PROSES PEMBUATAN LURIK

1. Proses Pewarnaan dan Pengelosan

Proses Pewarnaan dan Pengelosan2 Proses Pewarnaan dan Pengelosan

Bahan-bahan yang digunakan adalah bahan alami yang terdiri dari dedaunan, kulit kayu, akarakaran, biji-bijian, dan lainnya. Benang direndam dalam larutan buah kemiri yang sudah digiling halus dan disaring sebelum proses pencelupan agar peresapan warna benang meningkat dan warna tidak cepat luntur. Proses berikutnya benang yang sudah dibentuk menjadi gulungan benang yang disebut Tukel. Proses selanjutnya adalah Pengelosan yakni proses memindahkan benang dari bentuk benang ke dalam bentuk kelos dengan menggunakan alat pintal (erek).

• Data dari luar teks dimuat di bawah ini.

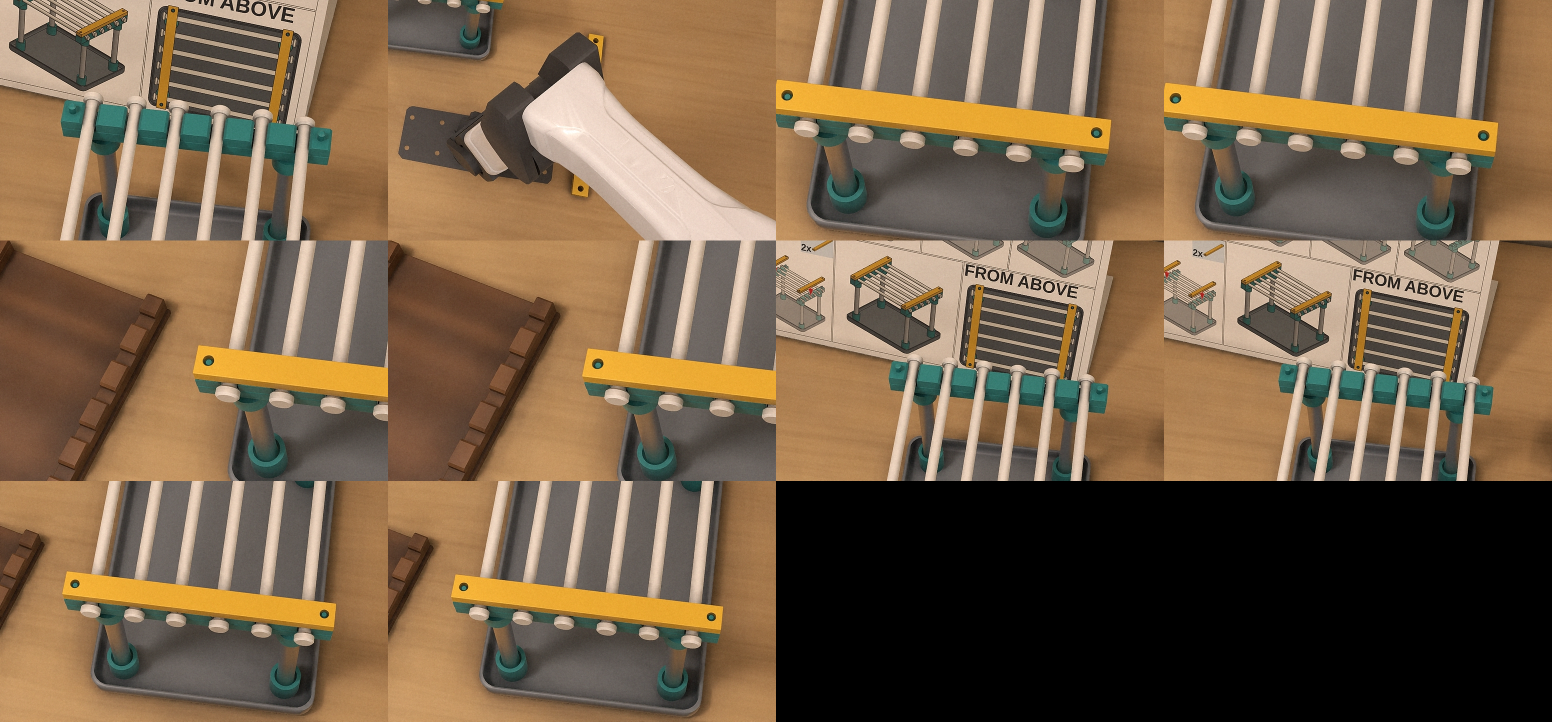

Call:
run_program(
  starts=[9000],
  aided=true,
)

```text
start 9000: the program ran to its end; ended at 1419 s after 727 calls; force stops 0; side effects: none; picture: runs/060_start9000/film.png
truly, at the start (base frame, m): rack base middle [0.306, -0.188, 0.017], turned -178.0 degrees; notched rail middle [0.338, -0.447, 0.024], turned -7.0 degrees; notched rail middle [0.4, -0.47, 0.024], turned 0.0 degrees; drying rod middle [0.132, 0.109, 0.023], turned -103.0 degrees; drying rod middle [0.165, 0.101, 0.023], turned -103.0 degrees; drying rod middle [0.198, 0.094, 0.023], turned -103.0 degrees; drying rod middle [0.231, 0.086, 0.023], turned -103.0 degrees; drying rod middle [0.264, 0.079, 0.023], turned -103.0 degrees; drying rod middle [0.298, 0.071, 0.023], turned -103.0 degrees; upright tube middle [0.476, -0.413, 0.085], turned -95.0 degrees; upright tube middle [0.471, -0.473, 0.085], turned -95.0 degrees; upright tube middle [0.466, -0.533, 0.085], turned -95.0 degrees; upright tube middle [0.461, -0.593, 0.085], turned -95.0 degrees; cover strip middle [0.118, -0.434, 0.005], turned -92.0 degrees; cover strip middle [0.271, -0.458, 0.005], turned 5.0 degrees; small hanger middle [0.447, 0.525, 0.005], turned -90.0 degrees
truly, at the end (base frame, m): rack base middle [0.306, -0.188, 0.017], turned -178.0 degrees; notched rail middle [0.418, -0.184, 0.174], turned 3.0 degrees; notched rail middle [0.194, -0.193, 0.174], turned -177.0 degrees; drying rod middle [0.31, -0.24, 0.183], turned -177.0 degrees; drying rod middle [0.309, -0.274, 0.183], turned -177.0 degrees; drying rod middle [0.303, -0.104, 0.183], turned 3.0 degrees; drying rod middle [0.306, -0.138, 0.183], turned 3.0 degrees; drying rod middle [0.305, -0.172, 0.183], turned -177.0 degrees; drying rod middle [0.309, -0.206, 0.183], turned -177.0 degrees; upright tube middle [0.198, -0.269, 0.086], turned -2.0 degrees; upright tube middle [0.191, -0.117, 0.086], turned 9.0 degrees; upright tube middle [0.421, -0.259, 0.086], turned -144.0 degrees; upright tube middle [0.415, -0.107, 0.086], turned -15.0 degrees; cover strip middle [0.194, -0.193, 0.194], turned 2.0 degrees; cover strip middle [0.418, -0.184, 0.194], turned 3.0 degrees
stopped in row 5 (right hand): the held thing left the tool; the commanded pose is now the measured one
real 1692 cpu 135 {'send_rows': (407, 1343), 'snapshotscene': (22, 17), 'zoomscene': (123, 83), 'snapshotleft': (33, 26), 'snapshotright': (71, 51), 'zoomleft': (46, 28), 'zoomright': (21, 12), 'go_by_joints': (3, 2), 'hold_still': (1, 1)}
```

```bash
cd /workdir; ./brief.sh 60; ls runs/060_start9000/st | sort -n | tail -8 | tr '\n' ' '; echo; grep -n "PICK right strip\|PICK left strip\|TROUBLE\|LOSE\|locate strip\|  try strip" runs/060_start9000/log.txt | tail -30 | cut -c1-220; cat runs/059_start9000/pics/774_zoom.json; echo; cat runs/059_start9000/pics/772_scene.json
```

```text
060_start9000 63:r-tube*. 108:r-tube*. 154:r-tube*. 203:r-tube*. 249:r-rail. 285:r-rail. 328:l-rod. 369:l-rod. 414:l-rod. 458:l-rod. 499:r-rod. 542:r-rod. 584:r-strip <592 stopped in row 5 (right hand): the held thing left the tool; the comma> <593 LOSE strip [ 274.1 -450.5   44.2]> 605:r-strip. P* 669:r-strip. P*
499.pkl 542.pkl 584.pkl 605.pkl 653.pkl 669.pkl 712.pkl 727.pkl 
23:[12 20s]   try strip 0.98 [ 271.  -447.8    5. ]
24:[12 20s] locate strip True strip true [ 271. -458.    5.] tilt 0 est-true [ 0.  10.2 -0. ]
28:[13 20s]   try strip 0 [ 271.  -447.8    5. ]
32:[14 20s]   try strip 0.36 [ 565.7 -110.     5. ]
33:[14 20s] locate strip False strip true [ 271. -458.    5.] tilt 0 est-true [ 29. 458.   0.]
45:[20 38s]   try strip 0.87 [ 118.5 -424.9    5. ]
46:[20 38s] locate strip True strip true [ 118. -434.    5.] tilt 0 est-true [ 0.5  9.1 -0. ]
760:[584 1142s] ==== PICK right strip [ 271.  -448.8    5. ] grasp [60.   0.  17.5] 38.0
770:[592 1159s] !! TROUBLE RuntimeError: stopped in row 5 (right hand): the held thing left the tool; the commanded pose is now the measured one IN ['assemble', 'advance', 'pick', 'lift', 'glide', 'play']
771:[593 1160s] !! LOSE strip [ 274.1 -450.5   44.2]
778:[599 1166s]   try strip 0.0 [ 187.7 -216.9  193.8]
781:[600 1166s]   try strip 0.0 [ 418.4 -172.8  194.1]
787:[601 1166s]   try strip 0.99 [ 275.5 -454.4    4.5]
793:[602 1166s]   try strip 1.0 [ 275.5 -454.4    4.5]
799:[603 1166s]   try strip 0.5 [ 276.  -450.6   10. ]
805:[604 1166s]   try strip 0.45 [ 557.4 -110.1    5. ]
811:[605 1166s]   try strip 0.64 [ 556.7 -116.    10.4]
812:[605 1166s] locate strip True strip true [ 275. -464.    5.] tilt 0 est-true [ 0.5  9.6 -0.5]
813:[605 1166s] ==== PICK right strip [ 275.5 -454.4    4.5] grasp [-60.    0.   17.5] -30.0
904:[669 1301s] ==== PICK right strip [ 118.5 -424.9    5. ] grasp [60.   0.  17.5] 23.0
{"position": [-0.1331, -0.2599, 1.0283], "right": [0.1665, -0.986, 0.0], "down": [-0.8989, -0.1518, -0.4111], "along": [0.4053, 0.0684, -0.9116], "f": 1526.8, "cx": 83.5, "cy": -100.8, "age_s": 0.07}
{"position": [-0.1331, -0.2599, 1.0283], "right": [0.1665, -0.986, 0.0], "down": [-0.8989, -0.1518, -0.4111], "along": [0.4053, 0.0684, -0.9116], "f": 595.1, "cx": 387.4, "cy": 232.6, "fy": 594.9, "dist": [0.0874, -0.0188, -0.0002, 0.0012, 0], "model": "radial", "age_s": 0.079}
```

2. Proses Pemaletan dan Penghanian

Proses Pemaletan dan Penghanian2 Proses Pemaletan dan Penghanian

 

 

 

 

 

 

 

 

Bagian ini merupakan proses memindahkan benang dari bentuk streng ke dalam keleting sehingga menjadi benang dalam bentuk menggunakan alat pintal (erek). Benang yang dipalet tidak boleh melewati ujung keleting karena dapat mengakibatkan benang keluar dari teropong. Kemudian proses penyekiran (penghanian), sekiran adalah alat untuk menyusun benang lungsi, dalam proses ini motif sudah bisa ditentukan. Proses ini merupakan pekerjaan penggulungan benang dari bentuk kelos ke dalam tambur (bom besar), dalam keadaan sejajar satu sama lain dan membentuk lapisan. Dalam proses ini dituntut ketelitian dalam memperhatikan jumlah benang tata warna benang dan lancarnya putaran kelos pada sekiran.

3. Proses Pengeboman dan Penyucukan

Proses Pengeboman dan Penyucukan2 Proses Pengeboman dan Penyucukan

 

 

 

 

 

 

 

 

Proses memindahkan benang dari tambur (bom besar) ke dalam bom kecil yakni bom penggulung benang lungsi. Dalam proses pengeboman bertujuan supaya ketegangan dan kesejajaran benang sama. Proses selanjutnya adalah penyucukan yakni proses untuk memasukkan benang-benang lungsi dari bom kecil satu demi satu benang tersebut dimasukkan pada mata gun yang sesuai denga rencana tenun.

4. Proses Menenun dan Finishing

Proses Menenun dan Finishing2 Proses Menenun dan Finishing

 

 

 

 

 

 

 

 

Menenun menggunakan alat tenun manual atau yang dikenal dengan ATBM (Alat Tenun Bukan Mesin). Proses tenun dilakukan melalui beberapa gerakan pokok ke penyetelah, membuka mulut lungsi, meluncurkan teropong, pengentakan sisir bantingan, dan penguluran lungsi dari bom lungsi. Dan proses finishing dalam bagian ini merupakan penyempurnaan hasil produksi yang meliputi, menghilangkan sambungan benang yang terlalu besar pada kain.